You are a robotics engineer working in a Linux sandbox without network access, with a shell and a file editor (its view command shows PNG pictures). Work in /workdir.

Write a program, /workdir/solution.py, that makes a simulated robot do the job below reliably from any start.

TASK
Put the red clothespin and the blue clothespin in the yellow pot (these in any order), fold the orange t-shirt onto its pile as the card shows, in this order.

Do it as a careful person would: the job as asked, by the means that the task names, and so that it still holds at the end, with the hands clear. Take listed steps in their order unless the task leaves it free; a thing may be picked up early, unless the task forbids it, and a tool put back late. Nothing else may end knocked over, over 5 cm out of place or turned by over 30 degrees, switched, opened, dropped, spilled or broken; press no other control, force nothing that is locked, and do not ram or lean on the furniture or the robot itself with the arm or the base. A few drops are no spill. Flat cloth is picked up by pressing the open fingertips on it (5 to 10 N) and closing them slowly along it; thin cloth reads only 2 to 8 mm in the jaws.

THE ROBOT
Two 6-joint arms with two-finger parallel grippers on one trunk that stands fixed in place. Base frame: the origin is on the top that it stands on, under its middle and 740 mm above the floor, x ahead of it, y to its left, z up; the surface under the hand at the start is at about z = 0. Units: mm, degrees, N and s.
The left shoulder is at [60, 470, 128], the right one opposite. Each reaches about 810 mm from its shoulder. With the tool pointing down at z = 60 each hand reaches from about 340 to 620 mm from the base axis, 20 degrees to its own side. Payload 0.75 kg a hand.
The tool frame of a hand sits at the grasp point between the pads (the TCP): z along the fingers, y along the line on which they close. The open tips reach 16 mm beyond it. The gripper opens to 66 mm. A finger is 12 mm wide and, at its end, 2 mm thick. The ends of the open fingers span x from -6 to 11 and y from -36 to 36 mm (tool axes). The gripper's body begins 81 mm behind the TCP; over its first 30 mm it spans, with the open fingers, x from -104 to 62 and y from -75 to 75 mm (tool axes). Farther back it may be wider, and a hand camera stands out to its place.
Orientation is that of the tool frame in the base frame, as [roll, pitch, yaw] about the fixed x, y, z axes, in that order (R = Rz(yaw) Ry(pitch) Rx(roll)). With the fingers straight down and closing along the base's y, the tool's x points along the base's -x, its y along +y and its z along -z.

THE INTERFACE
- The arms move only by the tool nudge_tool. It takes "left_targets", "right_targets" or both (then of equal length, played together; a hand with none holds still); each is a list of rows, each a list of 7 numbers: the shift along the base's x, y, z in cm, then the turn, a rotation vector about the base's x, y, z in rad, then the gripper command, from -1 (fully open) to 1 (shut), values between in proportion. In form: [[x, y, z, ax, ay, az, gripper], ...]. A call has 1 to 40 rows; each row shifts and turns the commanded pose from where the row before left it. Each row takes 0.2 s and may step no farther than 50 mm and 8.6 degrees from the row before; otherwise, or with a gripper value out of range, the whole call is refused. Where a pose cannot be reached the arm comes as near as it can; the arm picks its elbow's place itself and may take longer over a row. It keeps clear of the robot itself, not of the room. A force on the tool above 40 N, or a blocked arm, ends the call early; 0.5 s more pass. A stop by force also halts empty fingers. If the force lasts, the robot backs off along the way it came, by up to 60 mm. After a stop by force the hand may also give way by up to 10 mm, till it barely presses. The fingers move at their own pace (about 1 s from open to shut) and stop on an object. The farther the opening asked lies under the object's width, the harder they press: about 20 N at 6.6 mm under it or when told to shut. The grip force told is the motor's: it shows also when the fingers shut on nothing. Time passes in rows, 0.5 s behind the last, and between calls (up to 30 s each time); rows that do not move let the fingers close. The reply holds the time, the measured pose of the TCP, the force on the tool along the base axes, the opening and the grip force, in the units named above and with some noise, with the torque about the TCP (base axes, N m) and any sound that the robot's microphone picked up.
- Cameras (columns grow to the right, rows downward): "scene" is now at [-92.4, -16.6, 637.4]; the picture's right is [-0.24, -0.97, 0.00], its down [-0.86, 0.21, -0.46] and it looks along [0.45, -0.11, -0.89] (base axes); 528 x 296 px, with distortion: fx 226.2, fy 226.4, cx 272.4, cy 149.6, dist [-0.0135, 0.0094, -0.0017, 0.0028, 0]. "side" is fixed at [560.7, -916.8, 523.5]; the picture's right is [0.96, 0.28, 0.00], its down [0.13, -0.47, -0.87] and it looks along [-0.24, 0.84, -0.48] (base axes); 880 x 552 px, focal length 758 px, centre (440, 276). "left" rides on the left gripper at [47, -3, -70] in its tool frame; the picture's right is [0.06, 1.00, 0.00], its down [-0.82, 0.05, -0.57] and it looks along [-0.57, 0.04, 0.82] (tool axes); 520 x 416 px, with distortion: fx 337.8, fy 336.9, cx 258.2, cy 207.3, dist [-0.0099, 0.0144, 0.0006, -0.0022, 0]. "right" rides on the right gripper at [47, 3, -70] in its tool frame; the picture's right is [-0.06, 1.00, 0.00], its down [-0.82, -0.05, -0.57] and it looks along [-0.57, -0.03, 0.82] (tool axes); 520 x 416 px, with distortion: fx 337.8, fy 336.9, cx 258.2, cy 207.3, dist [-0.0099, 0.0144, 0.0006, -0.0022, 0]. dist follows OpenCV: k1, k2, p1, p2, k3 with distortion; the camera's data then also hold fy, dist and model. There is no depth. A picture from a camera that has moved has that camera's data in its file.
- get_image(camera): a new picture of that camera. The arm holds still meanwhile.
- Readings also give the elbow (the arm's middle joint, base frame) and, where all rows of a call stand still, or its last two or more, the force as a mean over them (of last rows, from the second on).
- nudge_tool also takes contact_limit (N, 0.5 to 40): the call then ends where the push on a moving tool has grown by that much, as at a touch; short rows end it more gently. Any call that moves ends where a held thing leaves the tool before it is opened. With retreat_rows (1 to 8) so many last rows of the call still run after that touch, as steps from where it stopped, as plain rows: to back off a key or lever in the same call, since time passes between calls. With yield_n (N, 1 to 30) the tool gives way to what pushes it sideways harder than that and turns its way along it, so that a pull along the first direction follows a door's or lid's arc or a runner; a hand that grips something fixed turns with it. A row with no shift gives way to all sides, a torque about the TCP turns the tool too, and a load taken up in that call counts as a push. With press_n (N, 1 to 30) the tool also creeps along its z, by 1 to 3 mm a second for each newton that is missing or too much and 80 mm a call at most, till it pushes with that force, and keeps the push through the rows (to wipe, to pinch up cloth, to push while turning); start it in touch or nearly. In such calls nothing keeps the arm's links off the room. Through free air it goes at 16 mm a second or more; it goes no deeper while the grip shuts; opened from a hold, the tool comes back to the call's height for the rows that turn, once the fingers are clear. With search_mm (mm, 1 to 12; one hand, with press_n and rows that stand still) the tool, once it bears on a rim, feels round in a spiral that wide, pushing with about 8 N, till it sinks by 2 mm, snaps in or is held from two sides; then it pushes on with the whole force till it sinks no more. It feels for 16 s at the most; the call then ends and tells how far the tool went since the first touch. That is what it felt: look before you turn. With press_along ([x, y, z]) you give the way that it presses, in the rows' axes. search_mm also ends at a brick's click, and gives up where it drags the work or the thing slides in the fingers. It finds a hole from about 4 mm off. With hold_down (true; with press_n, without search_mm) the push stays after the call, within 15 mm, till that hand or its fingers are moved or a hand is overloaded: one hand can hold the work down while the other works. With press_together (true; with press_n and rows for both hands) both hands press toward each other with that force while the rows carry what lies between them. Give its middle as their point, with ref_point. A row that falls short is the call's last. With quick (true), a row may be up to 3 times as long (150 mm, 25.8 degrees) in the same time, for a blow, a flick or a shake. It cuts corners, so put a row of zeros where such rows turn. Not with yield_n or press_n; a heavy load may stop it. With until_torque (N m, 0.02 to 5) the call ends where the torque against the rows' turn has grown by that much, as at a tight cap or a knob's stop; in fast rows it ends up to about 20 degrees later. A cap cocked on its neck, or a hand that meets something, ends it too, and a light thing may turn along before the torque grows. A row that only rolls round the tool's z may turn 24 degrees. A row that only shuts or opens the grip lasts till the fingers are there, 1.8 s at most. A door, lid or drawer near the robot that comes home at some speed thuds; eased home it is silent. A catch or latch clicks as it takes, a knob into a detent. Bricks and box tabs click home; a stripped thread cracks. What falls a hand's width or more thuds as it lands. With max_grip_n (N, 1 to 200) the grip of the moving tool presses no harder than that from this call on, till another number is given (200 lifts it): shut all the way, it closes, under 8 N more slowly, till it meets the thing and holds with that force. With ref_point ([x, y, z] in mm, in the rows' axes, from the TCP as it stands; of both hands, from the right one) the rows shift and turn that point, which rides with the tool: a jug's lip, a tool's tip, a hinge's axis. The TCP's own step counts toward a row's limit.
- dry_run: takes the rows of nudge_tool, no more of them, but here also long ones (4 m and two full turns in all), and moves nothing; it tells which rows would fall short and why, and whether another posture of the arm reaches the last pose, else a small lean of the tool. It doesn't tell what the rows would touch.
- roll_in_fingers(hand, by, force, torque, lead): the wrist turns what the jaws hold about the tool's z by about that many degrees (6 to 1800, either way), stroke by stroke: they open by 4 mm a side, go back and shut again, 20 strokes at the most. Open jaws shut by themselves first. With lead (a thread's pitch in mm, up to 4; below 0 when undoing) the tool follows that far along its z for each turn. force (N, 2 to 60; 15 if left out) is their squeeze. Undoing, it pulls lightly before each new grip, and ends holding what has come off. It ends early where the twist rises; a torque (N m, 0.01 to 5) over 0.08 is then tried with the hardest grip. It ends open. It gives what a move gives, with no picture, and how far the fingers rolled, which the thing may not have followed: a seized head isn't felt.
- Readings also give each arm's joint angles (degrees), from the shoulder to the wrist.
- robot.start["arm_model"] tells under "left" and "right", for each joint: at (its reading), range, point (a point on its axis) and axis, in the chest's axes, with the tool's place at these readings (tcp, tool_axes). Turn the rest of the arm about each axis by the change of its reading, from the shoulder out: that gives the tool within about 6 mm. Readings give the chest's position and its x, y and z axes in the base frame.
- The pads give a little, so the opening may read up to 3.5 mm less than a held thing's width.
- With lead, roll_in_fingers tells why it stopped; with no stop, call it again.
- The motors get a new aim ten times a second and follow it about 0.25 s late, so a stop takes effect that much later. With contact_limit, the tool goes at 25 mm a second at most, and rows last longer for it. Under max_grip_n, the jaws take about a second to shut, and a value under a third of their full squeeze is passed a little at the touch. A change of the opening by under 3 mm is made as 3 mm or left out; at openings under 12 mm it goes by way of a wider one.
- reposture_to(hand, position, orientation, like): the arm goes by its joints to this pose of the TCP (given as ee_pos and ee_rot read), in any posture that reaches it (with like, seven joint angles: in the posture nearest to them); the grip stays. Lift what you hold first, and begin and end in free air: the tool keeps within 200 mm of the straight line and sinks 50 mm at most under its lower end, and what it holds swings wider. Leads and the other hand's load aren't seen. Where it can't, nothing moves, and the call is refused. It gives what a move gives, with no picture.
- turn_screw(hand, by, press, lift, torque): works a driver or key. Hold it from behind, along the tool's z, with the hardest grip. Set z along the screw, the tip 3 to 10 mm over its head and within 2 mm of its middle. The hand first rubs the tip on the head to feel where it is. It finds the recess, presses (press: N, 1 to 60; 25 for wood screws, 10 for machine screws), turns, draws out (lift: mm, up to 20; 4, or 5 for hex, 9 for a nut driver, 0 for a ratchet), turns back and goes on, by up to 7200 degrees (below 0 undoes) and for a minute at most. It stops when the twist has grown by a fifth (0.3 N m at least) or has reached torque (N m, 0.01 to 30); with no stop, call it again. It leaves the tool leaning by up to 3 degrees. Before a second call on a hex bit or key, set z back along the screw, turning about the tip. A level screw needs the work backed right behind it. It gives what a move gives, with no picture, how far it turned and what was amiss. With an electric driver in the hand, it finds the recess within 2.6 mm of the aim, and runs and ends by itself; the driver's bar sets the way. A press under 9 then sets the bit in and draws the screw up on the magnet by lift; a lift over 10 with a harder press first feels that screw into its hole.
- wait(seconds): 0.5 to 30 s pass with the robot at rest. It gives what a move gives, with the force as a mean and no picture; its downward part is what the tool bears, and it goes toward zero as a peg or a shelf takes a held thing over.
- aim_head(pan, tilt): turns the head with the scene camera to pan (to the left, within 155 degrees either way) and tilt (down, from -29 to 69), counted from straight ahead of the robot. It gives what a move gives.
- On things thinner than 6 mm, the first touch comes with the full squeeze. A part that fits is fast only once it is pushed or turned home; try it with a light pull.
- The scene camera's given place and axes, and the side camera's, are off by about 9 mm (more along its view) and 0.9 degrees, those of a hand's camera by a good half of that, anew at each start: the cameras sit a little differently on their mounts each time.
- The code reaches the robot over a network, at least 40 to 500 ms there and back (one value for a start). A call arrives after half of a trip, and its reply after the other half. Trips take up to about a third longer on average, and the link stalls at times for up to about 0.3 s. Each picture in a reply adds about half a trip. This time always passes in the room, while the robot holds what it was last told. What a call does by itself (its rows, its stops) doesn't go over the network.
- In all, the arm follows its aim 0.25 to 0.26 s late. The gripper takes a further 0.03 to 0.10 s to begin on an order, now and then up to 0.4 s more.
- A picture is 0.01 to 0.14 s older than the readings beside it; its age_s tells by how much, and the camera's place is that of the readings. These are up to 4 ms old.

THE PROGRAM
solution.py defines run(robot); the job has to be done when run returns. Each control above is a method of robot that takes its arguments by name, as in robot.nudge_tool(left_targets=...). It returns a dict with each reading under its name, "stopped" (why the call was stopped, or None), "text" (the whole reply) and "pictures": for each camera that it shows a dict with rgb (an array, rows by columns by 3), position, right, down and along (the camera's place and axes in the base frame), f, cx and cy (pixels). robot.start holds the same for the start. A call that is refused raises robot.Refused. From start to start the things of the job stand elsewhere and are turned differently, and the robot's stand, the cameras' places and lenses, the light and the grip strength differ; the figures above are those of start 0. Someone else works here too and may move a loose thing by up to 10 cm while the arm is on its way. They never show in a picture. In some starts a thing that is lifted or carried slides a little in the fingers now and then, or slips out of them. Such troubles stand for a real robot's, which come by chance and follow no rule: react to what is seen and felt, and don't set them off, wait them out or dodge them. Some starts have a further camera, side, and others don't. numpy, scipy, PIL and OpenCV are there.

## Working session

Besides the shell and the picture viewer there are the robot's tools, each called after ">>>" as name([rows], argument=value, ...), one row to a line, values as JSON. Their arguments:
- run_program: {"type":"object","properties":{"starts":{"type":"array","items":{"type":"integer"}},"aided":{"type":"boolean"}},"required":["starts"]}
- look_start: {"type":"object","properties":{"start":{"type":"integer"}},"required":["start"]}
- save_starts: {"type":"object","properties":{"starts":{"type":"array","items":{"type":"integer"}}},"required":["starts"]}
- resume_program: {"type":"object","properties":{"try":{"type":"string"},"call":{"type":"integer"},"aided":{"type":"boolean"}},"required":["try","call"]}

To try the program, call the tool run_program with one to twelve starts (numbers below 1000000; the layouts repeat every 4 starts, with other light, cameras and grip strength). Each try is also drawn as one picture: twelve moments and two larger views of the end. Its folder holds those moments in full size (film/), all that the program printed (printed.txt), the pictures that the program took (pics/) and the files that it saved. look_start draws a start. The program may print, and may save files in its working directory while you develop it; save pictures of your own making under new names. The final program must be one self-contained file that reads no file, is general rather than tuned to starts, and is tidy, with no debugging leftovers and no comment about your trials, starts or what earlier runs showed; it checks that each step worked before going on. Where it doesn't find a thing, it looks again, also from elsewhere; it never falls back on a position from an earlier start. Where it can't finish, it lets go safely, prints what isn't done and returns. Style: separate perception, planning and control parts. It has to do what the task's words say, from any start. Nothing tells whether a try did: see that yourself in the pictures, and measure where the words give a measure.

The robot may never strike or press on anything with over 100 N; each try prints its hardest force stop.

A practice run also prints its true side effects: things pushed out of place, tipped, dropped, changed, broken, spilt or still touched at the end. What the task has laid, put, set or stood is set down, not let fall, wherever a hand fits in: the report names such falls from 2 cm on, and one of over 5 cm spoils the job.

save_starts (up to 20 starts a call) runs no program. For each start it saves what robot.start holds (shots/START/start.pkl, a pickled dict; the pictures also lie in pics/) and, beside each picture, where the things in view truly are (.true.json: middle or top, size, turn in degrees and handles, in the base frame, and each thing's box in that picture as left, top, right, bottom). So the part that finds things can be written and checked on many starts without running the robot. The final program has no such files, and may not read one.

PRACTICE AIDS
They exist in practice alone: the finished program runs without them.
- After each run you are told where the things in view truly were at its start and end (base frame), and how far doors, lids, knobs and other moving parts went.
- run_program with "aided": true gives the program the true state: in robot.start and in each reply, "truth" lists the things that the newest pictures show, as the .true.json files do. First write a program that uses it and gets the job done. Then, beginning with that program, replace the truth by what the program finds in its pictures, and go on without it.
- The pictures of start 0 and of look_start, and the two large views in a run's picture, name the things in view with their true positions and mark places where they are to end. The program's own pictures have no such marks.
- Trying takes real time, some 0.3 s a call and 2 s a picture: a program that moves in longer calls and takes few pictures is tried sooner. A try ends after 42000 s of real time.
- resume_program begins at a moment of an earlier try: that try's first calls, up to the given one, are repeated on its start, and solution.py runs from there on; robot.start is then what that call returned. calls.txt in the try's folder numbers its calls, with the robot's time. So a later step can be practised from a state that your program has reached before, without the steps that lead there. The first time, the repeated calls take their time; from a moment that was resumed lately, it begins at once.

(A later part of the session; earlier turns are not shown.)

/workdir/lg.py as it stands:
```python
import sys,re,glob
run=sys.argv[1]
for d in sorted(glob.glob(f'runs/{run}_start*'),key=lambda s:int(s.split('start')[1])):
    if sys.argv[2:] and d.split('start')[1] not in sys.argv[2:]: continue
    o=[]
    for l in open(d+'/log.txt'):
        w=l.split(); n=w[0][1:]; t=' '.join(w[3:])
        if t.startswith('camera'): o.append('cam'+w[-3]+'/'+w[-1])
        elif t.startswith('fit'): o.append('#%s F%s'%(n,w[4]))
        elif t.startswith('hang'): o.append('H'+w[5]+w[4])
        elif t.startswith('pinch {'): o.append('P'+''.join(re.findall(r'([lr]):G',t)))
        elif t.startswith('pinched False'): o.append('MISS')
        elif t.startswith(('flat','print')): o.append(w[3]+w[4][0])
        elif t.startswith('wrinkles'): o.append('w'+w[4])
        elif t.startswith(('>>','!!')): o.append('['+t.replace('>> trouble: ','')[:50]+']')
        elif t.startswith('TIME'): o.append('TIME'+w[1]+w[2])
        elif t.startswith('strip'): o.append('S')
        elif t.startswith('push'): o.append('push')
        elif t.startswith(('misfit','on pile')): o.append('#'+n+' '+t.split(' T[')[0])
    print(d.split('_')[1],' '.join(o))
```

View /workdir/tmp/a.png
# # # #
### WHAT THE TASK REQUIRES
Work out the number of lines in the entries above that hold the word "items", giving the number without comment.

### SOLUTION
2